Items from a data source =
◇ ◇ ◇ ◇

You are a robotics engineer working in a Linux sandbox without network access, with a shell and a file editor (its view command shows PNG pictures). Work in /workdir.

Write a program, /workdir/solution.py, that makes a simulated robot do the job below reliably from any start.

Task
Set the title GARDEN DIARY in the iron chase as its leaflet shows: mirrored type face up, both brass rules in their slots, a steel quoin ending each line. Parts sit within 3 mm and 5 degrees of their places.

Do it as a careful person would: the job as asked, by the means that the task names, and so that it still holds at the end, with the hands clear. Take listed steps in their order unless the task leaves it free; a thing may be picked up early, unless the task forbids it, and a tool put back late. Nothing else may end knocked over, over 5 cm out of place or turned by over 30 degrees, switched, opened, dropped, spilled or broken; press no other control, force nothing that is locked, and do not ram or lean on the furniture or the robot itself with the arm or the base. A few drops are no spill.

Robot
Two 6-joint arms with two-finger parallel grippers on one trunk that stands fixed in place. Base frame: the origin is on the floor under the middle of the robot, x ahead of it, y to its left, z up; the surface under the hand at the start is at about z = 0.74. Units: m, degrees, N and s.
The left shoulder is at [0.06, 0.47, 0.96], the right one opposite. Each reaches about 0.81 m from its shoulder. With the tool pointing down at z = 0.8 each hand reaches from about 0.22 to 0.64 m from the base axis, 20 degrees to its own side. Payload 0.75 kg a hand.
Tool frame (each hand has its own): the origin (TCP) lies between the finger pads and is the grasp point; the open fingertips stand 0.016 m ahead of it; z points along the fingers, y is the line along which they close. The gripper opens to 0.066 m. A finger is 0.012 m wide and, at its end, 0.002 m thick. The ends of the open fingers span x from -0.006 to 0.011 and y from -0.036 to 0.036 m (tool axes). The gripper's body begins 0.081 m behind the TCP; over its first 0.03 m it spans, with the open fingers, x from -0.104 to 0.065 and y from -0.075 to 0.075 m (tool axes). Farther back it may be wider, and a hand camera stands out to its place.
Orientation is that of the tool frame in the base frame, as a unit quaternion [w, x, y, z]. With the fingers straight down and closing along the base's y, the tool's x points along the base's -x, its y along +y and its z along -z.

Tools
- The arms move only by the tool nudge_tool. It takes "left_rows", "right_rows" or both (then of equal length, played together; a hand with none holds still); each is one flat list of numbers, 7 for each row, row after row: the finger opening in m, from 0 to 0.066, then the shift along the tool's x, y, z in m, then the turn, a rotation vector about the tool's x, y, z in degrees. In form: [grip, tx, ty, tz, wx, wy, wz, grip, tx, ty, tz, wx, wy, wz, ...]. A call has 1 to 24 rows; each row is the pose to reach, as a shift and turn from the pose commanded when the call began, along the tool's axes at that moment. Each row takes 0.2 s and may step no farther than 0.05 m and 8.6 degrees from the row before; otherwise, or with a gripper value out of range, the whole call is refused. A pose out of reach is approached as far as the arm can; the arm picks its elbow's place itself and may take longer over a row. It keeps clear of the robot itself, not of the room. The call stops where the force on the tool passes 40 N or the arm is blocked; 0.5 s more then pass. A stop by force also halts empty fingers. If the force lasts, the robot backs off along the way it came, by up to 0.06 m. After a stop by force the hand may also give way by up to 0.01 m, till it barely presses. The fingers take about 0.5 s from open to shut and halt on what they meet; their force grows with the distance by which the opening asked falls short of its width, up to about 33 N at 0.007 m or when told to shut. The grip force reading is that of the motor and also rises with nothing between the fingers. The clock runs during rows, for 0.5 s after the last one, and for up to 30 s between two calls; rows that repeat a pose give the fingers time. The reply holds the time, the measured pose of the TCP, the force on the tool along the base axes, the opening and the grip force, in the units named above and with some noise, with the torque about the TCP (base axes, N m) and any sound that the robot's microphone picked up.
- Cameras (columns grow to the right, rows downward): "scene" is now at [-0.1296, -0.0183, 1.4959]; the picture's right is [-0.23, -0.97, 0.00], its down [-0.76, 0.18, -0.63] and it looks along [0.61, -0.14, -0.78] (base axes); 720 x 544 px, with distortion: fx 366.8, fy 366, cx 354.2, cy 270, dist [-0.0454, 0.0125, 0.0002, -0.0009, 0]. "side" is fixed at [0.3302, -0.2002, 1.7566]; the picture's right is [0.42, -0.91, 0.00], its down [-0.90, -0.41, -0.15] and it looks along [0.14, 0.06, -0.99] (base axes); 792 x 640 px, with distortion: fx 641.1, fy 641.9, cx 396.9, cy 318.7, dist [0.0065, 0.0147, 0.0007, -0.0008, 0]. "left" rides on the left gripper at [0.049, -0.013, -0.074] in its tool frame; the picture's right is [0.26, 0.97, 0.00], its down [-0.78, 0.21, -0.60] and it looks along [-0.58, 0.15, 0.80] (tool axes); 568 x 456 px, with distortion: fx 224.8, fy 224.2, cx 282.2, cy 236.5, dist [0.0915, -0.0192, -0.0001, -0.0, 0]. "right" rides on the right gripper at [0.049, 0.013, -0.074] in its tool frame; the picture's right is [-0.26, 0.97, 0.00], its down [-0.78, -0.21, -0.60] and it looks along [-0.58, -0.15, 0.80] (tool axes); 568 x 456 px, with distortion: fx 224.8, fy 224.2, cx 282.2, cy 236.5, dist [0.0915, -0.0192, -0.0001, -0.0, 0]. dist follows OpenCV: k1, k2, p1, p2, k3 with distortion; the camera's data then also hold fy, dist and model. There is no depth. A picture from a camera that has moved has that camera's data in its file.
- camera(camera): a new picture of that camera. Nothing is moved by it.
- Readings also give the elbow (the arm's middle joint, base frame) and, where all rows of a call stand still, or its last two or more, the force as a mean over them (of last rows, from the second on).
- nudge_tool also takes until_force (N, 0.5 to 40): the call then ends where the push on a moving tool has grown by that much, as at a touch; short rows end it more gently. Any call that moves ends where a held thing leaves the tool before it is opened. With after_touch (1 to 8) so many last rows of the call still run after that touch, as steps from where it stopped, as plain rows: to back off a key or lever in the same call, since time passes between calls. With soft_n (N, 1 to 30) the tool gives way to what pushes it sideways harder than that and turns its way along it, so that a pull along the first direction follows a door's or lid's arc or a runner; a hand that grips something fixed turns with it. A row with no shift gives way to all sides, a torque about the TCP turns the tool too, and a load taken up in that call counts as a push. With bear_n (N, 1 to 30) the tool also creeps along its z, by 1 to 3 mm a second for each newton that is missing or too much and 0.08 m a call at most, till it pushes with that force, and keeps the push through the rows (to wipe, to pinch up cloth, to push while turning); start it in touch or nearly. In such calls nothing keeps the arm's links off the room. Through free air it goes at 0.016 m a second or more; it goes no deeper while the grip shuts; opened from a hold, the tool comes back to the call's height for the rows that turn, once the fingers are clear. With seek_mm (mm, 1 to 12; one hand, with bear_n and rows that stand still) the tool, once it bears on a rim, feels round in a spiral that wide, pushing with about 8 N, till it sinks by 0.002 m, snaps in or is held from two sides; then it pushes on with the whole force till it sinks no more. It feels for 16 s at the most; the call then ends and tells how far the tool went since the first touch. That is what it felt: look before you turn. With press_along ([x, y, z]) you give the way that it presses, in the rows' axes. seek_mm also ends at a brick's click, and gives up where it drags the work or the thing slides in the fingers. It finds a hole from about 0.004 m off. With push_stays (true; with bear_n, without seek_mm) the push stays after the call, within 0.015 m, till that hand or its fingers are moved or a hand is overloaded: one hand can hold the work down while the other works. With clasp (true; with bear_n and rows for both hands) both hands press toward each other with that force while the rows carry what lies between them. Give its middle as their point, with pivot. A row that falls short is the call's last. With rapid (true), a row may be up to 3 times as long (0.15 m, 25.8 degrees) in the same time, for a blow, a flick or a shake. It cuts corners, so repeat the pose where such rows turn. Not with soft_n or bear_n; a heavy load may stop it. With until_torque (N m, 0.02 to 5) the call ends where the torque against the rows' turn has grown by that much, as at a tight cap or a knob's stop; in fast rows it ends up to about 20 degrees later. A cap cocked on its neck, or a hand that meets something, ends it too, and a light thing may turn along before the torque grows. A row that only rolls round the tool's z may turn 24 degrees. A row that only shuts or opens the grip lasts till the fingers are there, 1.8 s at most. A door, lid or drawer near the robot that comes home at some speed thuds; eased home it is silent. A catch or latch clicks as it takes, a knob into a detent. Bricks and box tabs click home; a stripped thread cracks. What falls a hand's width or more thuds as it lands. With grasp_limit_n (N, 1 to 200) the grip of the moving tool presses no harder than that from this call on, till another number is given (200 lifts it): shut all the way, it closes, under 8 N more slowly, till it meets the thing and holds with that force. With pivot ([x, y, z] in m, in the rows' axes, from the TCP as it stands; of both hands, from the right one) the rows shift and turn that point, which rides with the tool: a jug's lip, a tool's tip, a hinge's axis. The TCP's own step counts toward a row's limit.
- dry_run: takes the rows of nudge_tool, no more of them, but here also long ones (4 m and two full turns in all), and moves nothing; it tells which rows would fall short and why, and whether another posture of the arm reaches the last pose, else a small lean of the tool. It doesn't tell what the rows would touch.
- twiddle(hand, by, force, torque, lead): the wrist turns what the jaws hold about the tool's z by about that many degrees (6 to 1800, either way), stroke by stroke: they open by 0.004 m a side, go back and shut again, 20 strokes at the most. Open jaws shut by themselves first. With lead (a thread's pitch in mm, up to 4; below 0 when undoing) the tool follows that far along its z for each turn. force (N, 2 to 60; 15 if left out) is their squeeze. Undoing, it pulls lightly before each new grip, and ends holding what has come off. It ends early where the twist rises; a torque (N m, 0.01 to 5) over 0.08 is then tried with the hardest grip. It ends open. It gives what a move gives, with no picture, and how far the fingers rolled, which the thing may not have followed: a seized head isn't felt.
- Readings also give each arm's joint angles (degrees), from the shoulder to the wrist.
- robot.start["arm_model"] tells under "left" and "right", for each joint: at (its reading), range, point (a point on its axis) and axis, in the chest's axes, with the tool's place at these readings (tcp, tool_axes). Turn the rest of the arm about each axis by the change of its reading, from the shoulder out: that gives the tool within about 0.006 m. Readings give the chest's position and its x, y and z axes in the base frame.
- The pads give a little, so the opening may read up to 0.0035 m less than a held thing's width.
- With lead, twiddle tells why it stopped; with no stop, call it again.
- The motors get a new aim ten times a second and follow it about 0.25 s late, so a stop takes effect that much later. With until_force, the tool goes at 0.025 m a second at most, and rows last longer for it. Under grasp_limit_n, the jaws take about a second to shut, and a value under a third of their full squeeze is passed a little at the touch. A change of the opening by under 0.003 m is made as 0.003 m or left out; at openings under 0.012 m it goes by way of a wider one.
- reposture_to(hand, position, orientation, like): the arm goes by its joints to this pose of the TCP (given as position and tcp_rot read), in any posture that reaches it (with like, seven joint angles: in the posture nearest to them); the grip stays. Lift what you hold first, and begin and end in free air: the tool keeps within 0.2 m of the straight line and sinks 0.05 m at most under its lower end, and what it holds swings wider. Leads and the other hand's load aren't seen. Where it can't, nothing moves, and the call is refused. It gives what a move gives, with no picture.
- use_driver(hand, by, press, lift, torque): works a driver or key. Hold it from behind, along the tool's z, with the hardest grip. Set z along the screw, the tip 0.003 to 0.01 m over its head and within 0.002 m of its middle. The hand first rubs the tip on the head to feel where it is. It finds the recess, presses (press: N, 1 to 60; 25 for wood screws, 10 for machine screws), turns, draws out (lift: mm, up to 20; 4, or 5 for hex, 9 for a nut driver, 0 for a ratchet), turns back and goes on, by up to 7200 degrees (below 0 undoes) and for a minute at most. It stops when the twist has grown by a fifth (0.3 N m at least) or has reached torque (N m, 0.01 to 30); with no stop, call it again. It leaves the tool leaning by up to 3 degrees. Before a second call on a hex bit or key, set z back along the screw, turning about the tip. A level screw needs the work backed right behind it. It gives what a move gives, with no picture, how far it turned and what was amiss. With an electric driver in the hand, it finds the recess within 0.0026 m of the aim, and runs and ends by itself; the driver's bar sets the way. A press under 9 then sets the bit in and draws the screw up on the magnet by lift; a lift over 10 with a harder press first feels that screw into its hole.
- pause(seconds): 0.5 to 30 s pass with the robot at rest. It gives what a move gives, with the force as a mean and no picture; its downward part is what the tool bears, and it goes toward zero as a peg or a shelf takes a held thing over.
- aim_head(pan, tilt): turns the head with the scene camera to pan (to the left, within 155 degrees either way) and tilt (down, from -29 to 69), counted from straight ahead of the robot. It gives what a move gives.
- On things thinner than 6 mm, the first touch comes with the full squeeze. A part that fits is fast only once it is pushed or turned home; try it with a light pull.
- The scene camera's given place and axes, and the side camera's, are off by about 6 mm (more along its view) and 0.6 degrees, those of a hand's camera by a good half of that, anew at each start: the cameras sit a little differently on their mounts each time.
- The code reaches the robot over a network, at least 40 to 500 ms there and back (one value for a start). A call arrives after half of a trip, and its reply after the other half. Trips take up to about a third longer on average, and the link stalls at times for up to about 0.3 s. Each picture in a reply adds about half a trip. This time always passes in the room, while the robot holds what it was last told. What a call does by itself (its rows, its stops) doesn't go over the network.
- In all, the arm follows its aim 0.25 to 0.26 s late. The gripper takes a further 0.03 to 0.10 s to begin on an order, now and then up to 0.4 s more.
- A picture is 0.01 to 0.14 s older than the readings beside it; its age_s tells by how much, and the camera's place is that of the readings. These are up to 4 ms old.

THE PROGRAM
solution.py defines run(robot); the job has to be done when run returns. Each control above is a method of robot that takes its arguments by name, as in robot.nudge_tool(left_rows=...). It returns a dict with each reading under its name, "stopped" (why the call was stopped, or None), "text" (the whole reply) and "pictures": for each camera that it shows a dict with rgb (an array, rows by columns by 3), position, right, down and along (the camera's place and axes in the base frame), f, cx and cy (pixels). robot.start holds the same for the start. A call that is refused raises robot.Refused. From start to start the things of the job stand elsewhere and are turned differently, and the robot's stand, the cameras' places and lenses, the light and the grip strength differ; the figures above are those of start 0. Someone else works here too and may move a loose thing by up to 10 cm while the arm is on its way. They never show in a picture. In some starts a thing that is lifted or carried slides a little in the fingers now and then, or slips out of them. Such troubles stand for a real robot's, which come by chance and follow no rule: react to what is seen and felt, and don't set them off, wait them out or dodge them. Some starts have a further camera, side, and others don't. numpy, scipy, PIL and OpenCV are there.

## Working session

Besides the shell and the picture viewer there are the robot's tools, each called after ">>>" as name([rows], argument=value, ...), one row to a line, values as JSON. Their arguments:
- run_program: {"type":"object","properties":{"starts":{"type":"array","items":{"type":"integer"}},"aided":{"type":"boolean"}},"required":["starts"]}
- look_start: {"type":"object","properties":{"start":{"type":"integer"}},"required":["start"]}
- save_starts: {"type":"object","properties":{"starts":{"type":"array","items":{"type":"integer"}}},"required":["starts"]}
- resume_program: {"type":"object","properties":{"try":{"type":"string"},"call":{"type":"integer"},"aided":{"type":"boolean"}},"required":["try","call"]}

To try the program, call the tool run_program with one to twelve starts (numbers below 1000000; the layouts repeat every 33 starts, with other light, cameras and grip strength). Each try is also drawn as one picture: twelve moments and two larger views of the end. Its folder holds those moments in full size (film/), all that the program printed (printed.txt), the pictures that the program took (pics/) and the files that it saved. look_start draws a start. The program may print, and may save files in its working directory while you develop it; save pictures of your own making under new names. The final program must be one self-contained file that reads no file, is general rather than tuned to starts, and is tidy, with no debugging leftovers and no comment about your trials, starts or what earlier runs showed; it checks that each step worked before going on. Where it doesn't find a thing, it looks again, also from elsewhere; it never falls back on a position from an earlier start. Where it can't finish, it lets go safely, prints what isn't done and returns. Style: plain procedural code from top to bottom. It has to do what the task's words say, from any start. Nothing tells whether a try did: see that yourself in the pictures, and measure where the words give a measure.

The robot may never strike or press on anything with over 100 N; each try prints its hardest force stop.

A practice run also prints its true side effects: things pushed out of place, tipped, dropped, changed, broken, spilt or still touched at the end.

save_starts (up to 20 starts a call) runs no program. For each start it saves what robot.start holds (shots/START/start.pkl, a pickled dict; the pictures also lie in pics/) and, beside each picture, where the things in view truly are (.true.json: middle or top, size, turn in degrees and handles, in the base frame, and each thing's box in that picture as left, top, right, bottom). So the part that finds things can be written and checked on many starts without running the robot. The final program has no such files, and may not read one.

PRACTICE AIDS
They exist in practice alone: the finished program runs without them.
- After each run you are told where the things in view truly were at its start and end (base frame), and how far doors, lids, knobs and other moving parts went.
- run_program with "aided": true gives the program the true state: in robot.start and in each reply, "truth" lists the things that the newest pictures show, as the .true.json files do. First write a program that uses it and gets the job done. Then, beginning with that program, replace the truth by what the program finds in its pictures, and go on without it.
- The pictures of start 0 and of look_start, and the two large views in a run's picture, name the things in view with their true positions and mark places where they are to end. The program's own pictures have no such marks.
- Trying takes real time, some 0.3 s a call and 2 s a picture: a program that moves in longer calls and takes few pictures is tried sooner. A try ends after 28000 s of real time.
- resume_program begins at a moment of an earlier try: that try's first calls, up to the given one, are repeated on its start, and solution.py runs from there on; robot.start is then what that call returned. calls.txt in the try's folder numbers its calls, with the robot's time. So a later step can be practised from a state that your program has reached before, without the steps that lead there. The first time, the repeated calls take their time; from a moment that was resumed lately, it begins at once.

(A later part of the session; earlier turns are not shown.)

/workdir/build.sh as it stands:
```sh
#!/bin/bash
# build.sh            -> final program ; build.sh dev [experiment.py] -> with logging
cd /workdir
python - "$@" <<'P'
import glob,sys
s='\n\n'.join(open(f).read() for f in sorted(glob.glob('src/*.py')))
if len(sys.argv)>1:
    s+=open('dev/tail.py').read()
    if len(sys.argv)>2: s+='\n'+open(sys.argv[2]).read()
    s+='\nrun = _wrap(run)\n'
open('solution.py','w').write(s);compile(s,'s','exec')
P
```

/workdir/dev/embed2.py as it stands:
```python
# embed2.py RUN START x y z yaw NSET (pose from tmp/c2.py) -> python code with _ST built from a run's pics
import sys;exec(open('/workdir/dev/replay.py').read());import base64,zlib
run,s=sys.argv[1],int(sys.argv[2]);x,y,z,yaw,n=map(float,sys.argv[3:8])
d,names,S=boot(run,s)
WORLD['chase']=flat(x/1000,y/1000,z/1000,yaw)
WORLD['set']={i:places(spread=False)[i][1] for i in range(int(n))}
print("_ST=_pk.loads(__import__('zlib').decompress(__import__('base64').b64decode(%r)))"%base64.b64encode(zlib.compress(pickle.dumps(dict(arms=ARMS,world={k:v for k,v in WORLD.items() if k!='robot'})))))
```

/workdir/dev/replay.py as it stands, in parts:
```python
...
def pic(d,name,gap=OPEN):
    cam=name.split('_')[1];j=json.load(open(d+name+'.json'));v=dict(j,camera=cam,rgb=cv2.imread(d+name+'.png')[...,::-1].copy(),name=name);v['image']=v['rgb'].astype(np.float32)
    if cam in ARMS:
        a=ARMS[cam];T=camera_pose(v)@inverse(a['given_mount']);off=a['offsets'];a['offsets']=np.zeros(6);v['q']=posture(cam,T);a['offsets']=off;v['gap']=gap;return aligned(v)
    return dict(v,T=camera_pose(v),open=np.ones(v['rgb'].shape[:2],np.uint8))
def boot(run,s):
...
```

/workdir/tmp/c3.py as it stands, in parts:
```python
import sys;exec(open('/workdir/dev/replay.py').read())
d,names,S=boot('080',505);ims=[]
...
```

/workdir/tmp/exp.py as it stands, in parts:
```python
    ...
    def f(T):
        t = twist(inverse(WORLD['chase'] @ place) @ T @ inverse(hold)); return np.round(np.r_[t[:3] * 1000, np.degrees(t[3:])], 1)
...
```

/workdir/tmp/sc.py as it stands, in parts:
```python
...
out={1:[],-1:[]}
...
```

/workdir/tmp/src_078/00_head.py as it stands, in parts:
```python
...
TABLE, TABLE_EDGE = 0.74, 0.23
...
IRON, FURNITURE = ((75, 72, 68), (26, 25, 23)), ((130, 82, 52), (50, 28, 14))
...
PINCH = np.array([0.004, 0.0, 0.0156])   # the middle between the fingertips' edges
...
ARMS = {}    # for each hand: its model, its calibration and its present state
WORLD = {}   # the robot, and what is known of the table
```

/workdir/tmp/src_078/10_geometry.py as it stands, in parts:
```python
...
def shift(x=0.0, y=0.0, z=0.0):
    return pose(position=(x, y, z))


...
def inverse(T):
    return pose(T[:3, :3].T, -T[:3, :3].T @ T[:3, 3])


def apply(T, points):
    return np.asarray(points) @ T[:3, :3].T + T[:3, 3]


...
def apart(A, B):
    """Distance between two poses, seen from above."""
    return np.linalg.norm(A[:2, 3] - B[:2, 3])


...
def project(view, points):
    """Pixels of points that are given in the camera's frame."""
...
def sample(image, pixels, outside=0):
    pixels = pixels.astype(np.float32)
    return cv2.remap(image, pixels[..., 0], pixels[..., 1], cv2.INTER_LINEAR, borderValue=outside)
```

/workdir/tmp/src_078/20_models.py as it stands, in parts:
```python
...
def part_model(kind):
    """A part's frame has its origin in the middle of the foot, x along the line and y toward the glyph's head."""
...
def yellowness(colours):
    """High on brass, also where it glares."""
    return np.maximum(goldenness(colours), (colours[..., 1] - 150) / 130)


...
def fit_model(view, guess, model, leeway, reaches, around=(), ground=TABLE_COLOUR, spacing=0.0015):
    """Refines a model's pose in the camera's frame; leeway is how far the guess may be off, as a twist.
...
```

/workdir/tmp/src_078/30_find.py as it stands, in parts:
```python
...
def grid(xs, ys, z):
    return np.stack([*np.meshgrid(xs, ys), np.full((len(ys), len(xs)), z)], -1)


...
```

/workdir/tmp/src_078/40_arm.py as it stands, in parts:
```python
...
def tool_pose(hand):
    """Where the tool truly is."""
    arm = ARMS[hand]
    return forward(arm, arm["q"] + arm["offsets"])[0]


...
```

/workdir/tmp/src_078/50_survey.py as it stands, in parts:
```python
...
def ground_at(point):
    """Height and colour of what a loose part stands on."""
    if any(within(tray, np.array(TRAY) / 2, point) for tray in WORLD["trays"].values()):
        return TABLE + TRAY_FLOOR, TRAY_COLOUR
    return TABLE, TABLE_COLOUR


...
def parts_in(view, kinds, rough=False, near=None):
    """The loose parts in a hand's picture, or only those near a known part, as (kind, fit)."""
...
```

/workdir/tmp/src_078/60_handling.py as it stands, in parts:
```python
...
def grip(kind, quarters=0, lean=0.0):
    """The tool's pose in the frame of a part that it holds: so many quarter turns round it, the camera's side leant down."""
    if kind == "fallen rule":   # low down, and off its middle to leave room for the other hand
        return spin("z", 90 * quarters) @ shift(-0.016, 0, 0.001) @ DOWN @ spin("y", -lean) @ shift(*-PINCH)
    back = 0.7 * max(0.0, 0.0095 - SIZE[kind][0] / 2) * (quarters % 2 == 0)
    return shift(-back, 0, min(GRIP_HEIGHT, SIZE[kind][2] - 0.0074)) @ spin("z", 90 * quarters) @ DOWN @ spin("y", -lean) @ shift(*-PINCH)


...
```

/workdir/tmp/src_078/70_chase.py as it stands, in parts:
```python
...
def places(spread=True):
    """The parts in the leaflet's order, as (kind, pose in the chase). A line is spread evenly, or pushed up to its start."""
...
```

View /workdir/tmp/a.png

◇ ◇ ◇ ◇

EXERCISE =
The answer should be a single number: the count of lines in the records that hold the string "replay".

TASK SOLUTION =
3